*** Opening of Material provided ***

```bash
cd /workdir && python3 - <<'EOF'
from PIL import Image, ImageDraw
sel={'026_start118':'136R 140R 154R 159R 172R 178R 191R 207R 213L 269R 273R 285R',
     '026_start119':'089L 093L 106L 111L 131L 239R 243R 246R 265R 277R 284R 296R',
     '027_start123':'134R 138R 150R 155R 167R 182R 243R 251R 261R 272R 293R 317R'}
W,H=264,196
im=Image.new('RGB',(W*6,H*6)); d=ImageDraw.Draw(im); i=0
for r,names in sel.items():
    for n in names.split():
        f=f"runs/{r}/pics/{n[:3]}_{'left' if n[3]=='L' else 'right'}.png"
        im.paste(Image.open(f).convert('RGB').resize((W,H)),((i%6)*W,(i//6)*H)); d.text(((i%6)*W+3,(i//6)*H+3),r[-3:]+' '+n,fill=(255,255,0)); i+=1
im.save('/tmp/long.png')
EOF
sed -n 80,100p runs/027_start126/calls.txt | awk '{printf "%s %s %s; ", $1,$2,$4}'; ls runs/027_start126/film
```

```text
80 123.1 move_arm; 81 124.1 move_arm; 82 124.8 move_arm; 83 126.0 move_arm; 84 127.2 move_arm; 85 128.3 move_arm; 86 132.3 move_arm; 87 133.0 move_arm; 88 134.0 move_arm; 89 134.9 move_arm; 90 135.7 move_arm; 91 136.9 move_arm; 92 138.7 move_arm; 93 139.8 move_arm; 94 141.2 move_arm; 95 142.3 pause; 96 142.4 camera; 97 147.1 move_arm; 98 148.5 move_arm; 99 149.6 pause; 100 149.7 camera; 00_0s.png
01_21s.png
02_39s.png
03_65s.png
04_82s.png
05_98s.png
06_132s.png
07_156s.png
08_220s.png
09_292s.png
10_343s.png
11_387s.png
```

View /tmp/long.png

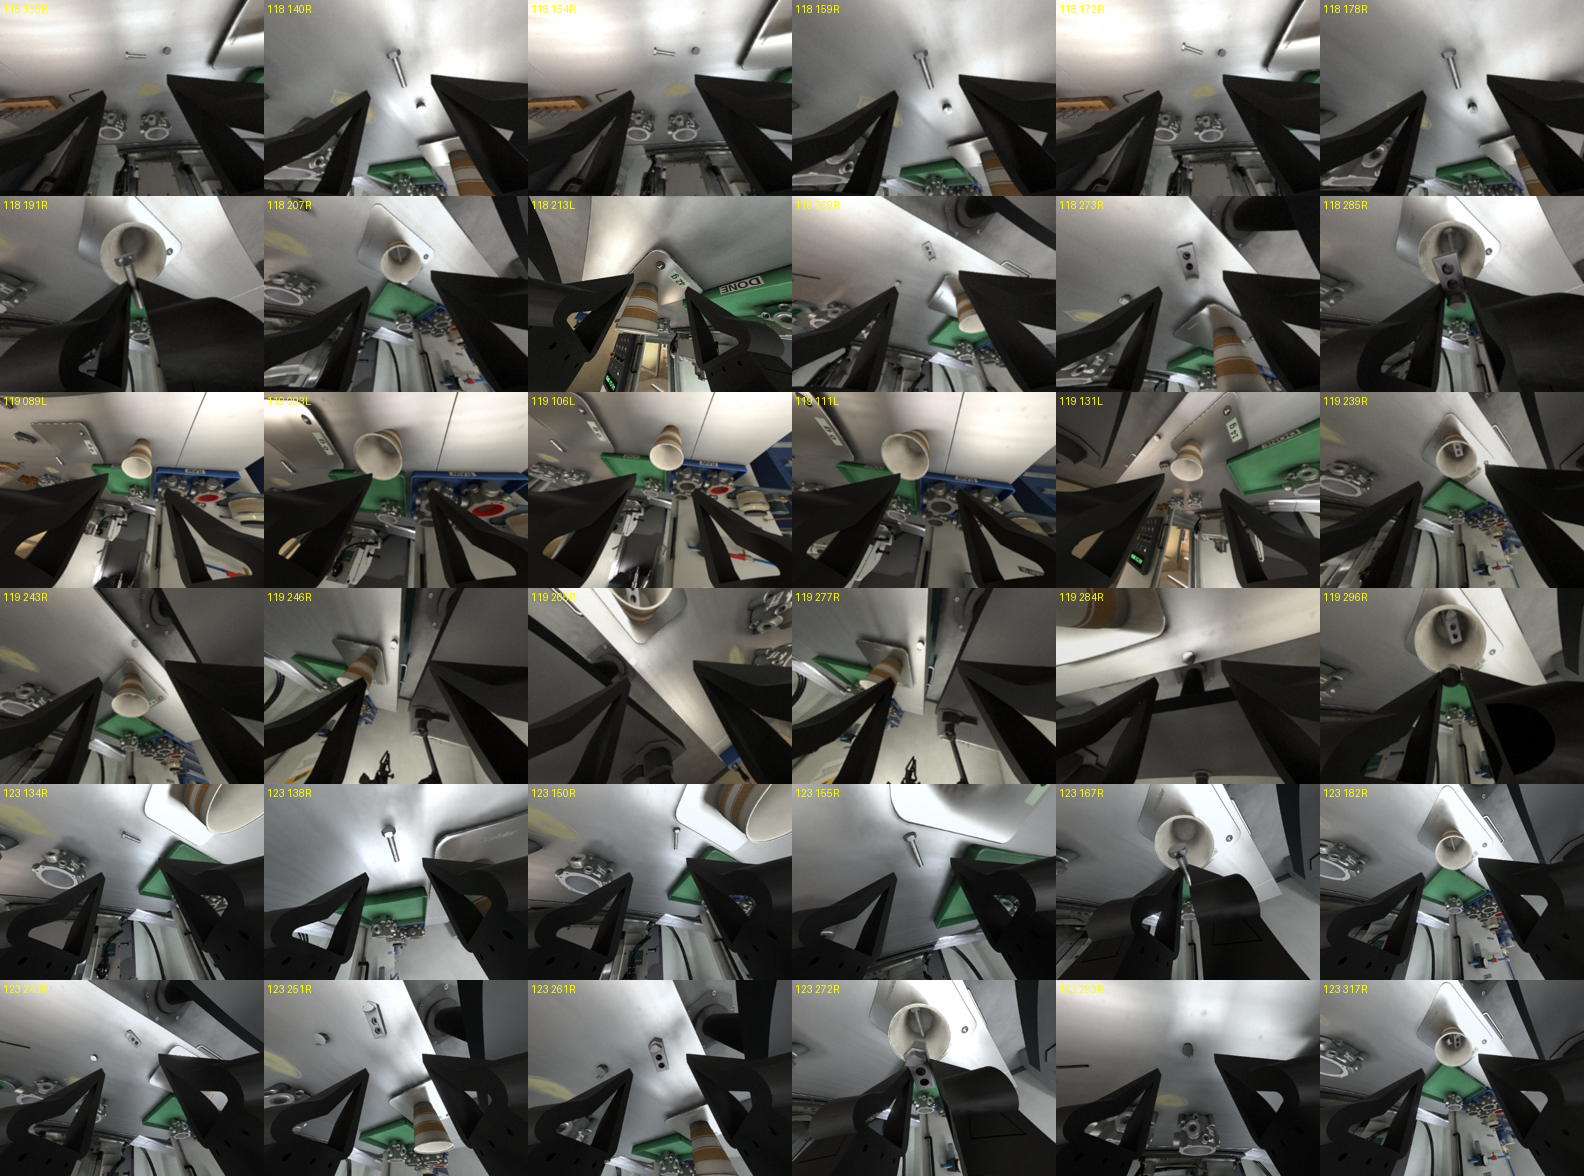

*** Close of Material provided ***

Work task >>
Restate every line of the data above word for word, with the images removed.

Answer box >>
```bash
cd /workdir && python3 - <<'EOF'
from PIL import Image, ImageDraw
sel={'026_start118':'136R 140R 154R 159R 172R 178R 191R 207R 213L 269R 273R 285R',
     '026_start119':'089L 093L 106L 111L 131L 239R 243R 246R 265R 277R 284R 296R',
     '027_start123':'134R 138R 150R 155R 167R 182R 243R 251R 261R 272R 293R 317R'}
W,H=264,196
im=Image.new('RGB',(W*6,H*6)); d=ImageDraw.Draw(im); i=0
for r,names in sel.items():
    for n in names.split():
        f=f"runs/{r}/pics/{n[:3]}_{'left' if n[3]=='L' else 'right'}.png"
        im.paste(Image.open(f).convert('RGB').resize((W,H)),((i%6)*W,(i//6)*H)); d.text(((i%6)*W+3,(i//6)*H+3),r[-3:]+' '+n,fill=(255,255,0)); i+=1
im.save('/tmp/long.png')
EOF
sed -n 80,100p runs/027_start126/calls.txt | awk '{printf "%s %s %s; ", $1,$2,$4}'; ls runs/027_start126/film
```

```text
80 123.1 move_arm; 81 124.1 move_arm; 82 124.8 move_arm; 83 126.0 move_arm; 84 127.2 move_arm; 85 128.3 move_arm; 86 132.3 move_arm; 87 133.0 move_arm; 88 134.0 move_arm; 89 134.9 move_arm; 90 135.7 move_arm; 91 136.9 move_arm; 92 138.7 move_arm; 93 139.8 move_arm; 94 141.2 move_arm; 95 142.3 pause; 96 142.4 camera; 97 147.1 move_arm; 98 148.5 move_arm; 99 149.6 pause; 100 149.7 camera; 00_0s.png
01_21s.png
02_39s.png
03_65s.png
04_82s.png
05_98s.png
06_132s.png
07_156s.png
08_220s.png
09_292s.png
10_343s.png
11_387s.png
```

View /tmp/long.png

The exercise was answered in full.